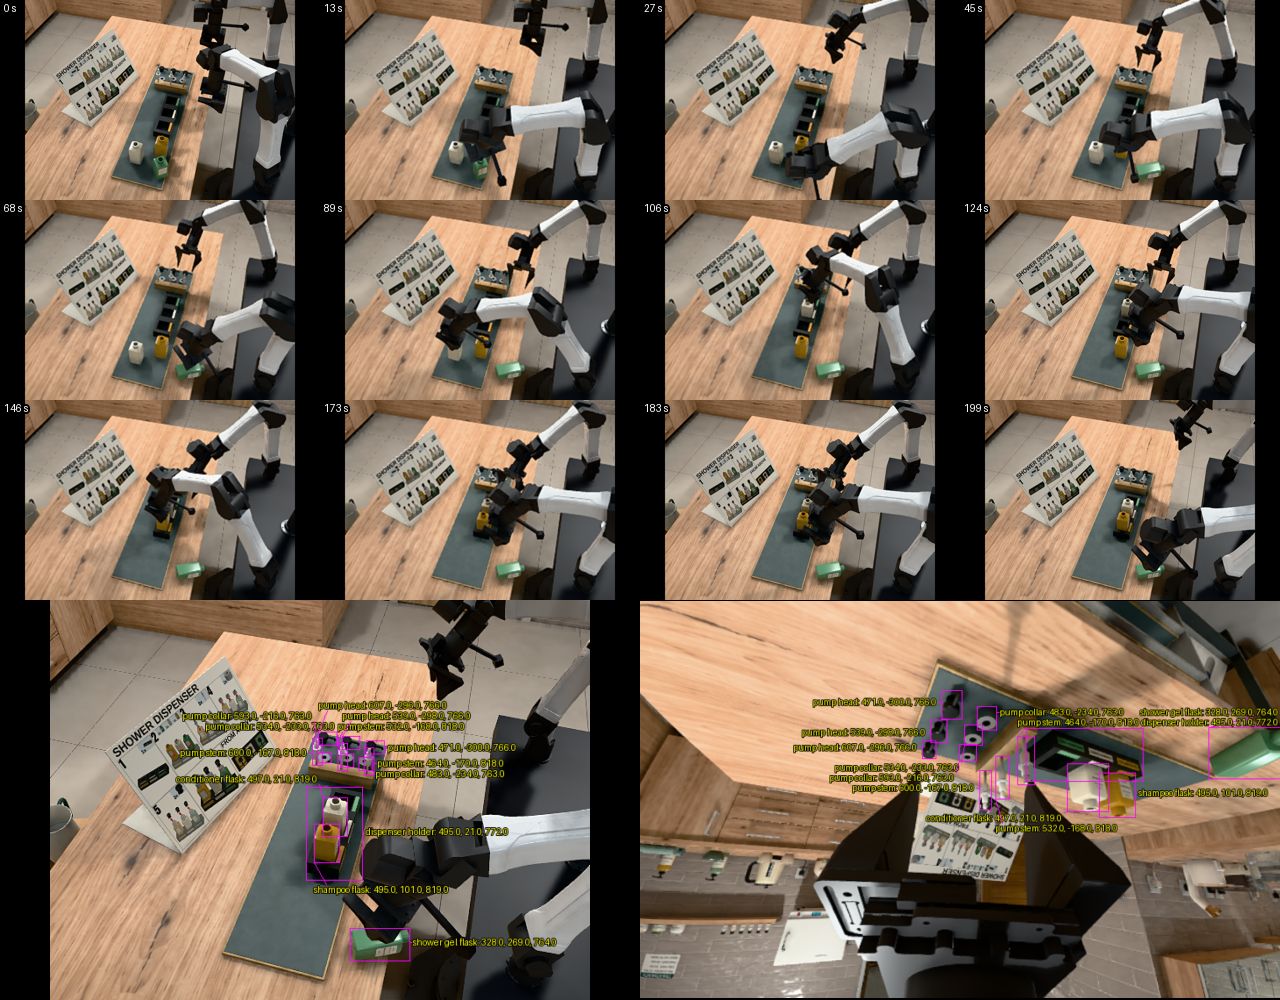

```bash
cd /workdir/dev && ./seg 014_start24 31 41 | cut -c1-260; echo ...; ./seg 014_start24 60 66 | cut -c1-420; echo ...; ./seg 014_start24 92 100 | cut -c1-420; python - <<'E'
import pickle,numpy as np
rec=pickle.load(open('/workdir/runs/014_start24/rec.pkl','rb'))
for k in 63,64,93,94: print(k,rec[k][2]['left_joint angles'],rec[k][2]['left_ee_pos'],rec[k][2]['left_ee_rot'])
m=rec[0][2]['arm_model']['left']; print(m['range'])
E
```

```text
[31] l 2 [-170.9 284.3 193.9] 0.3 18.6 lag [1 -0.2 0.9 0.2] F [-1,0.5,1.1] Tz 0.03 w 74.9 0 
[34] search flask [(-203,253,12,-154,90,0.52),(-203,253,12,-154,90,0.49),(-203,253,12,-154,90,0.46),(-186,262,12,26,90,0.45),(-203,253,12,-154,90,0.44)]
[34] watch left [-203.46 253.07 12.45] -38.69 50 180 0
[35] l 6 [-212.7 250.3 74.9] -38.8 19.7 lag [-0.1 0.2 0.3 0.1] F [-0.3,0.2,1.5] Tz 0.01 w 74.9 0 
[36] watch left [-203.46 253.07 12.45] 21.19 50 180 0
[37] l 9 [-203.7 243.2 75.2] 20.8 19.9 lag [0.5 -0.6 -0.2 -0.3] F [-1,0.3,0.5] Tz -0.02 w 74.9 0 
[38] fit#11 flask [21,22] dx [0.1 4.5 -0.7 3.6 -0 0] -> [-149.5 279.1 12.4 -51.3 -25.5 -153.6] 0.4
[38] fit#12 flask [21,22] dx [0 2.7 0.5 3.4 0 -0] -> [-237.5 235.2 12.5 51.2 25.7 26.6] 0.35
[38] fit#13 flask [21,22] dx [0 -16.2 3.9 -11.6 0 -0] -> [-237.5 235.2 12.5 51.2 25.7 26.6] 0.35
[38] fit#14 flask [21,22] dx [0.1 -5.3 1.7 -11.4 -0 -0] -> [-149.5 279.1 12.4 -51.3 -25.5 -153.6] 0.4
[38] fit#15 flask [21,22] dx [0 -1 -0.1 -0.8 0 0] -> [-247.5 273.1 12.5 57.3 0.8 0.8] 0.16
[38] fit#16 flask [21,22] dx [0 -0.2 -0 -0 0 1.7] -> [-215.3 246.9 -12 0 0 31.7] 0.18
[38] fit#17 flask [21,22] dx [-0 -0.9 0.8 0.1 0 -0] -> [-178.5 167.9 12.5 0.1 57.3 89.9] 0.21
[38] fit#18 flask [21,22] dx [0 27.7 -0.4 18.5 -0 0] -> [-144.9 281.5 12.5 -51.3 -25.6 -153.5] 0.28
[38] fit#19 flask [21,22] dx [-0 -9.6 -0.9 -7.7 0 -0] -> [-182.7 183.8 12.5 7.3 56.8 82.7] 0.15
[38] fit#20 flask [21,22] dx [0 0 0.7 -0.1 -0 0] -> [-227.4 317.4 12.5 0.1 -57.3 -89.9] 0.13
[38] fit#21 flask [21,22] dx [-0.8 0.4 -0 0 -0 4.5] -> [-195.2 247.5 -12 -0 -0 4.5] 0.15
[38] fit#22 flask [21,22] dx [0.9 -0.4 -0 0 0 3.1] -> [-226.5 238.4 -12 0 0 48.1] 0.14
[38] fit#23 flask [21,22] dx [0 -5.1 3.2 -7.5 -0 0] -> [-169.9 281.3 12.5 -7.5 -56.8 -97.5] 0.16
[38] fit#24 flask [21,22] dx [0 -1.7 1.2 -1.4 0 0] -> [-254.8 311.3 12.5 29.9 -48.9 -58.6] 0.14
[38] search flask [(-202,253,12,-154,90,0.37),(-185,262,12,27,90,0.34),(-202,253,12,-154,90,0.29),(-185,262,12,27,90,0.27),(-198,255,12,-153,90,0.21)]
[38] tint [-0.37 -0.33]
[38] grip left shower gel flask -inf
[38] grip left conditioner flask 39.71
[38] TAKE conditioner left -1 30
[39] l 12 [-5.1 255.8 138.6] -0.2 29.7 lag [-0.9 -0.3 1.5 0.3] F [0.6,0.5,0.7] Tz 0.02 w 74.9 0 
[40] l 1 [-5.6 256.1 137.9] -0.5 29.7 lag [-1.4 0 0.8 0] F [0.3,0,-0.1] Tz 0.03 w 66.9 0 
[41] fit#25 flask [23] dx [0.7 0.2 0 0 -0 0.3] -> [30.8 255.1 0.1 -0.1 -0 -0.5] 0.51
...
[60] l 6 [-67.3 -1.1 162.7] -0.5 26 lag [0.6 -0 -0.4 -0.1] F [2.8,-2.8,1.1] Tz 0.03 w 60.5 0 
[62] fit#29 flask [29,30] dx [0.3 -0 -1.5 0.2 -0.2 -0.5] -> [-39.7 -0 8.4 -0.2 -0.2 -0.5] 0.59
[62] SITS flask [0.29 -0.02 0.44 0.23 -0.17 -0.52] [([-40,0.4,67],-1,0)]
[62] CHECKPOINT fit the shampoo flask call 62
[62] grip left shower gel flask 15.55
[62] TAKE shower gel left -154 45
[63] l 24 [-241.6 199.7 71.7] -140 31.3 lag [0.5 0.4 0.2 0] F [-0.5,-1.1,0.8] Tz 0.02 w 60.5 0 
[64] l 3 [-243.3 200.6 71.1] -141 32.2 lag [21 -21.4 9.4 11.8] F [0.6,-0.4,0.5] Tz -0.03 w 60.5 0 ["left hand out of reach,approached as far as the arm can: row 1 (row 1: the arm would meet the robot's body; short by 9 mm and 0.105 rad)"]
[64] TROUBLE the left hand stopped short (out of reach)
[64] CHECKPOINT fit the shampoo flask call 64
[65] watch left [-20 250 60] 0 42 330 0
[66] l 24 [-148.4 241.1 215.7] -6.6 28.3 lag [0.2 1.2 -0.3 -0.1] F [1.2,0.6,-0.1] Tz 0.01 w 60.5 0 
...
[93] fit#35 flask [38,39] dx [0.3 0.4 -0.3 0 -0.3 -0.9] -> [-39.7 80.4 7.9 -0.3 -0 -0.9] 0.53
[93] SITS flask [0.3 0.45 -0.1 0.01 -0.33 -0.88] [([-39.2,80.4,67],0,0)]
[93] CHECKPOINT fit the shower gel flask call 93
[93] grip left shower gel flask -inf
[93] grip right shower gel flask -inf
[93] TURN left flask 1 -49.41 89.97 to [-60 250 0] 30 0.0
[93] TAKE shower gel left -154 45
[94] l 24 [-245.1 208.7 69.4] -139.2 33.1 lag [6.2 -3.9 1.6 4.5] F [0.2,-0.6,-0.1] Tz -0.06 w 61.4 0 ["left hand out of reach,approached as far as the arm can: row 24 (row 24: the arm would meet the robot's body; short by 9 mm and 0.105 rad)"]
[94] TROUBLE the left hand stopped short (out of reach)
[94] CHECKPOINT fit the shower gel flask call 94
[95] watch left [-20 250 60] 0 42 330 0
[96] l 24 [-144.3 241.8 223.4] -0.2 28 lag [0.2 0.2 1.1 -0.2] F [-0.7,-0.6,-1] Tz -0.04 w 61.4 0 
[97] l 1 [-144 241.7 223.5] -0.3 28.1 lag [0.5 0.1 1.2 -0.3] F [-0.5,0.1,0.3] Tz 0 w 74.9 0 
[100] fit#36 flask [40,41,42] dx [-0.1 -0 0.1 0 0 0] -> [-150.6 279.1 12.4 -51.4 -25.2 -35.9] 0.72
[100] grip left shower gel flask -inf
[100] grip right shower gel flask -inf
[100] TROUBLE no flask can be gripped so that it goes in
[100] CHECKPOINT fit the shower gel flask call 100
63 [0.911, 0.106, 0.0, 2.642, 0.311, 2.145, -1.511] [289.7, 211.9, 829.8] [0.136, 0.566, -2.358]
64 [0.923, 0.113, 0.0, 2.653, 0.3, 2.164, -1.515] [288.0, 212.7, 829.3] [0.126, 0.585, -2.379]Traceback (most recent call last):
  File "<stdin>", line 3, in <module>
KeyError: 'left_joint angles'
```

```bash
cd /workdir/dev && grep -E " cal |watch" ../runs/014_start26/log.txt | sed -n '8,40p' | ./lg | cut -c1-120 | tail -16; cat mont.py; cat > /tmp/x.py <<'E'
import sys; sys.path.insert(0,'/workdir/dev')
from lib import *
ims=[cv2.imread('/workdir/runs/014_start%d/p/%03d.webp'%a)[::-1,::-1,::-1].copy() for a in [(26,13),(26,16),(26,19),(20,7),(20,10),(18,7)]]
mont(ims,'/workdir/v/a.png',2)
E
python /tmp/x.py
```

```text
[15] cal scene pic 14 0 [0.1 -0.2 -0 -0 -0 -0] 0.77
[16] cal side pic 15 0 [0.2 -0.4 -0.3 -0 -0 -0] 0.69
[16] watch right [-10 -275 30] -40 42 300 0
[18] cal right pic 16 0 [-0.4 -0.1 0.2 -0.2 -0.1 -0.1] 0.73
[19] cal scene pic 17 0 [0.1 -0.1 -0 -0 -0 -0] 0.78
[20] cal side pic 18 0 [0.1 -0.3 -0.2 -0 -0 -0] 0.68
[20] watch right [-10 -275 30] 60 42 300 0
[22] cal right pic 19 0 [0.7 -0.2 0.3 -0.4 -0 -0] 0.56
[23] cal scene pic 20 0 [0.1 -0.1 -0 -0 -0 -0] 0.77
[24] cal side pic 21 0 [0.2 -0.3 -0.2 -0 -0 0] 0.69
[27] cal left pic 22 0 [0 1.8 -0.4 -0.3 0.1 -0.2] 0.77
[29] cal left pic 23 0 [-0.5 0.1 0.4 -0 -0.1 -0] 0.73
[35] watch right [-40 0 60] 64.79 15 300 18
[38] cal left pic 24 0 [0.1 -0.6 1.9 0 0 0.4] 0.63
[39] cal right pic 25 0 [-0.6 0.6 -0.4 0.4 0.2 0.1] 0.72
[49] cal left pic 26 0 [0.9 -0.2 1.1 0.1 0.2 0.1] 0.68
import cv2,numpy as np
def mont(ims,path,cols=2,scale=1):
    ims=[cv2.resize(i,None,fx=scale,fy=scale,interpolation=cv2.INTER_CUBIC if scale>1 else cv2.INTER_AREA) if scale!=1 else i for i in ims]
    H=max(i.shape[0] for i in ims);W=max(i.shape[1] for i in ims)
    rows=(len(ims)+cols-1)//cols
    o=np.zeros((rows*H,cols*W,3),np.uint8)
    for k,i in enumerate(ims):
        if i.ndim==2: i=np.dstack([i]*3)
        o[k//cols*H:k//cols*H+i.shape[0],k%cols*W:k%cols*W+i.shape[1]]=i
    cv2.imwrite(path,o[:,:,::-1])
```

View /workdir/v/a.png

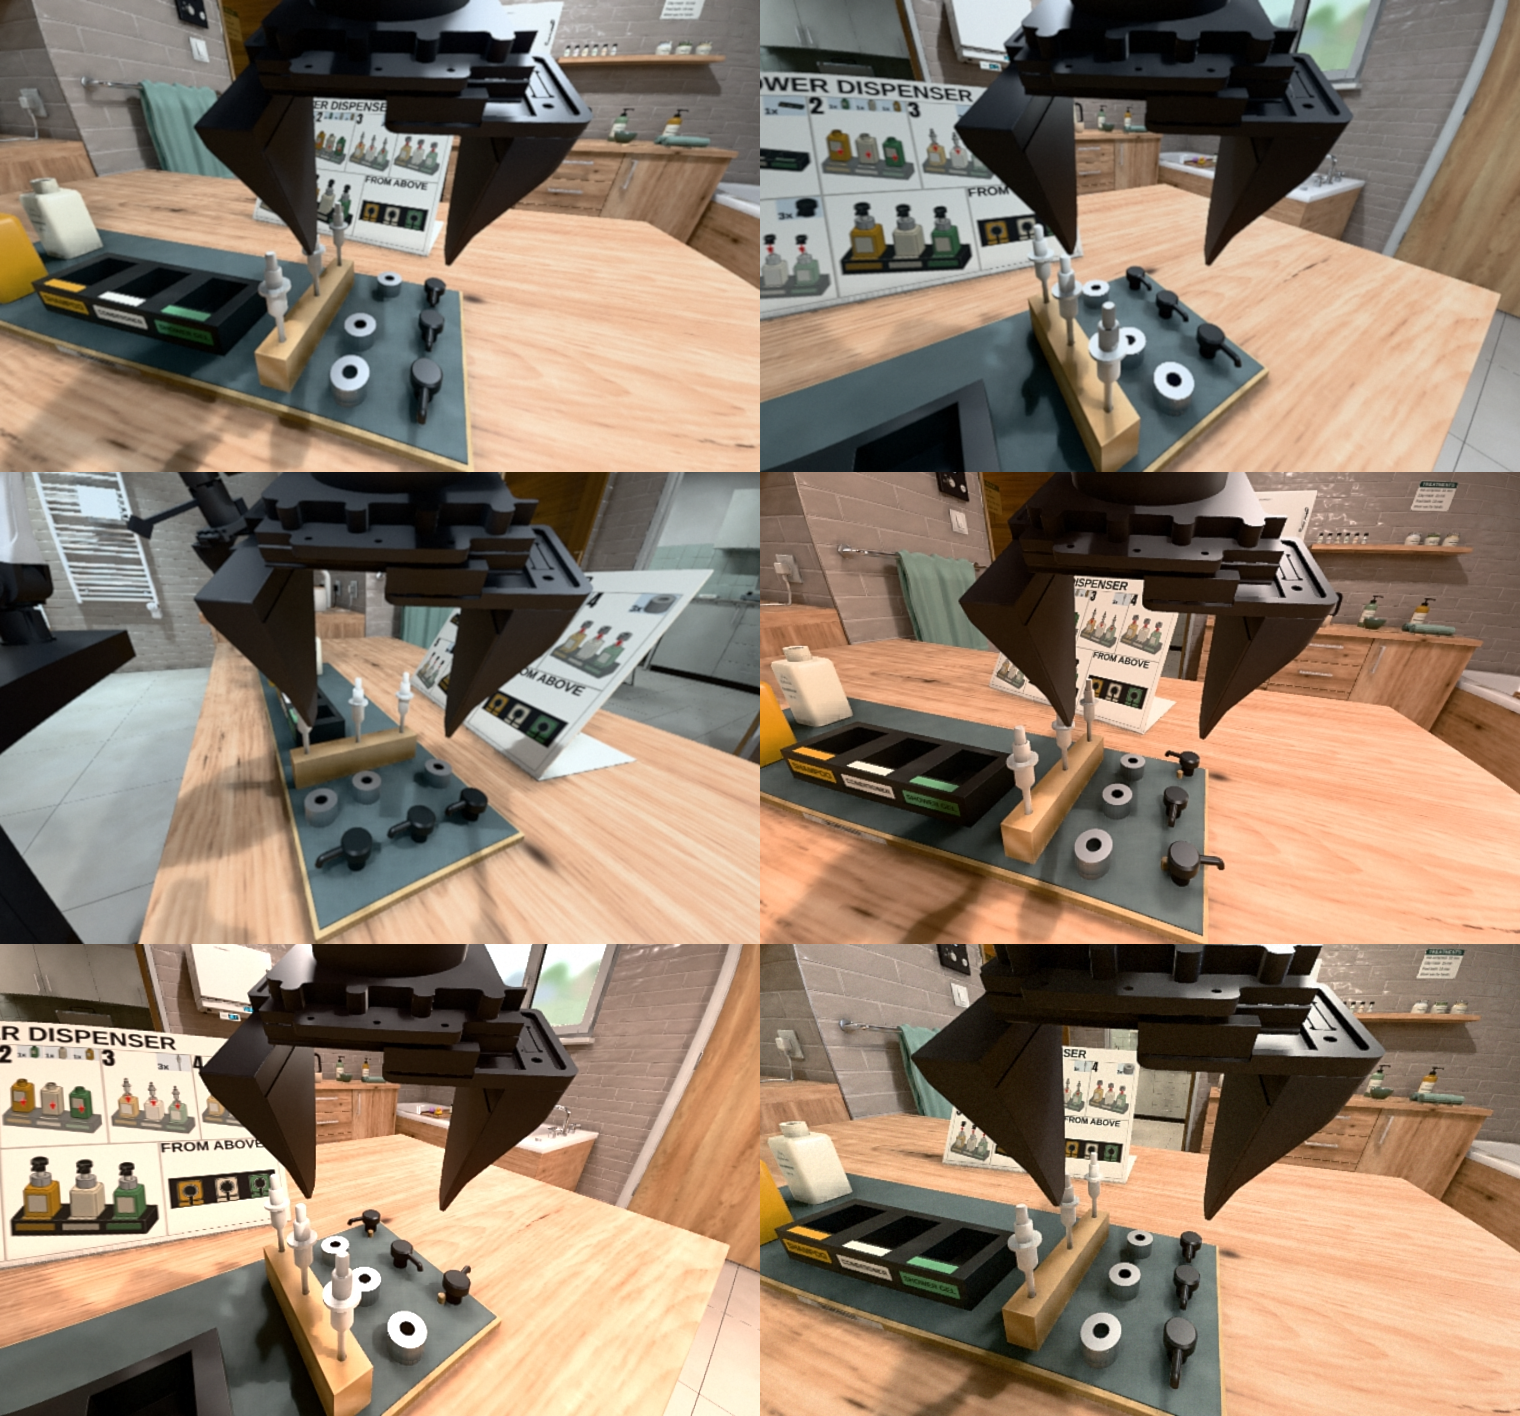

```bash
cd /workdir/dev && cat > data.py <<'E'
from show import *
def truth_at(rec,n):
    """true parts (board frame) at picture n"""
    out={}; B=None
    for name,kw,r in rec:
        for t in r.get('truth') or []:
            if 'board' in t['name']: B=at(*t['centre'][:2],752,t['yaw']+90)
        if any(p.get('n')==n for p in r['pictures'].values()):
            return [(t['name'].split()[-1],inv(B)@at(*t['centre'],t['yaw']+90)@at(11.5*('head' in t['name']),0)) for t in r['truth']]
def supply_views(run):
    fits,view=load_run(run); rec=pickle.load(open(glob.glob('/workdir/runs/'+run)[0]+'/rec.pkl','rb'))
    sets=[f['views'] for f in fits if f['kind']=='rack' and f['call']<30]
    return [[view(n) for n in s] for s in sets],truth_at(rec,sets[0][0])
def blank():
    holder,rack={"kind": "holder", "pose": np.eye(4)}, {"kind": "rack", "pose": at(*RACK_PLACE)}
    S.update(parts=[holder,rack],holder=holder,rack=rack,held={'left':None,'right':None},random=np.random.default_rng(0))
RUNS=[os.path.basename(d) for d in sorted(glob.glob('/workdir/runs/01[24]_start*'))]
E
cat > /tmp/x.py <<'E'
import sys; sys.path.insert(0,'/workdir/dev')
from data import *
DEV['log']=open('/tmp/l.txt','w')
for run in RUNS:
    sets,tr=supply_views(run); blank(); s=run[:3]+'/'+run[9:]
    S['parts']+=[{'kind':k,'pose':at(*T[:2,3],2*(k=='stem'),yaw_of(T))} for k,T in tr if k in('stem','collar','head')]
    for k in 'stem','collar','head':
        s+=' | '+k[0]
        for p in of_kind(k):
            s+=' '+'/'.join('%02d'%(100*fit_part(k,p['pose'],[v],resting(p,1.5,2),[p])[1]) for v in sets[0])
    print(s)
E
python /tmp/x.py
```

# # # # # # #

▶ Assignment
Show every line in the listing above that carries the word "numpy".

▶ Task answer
import pickle,numpy as np
import cv2,numpy as np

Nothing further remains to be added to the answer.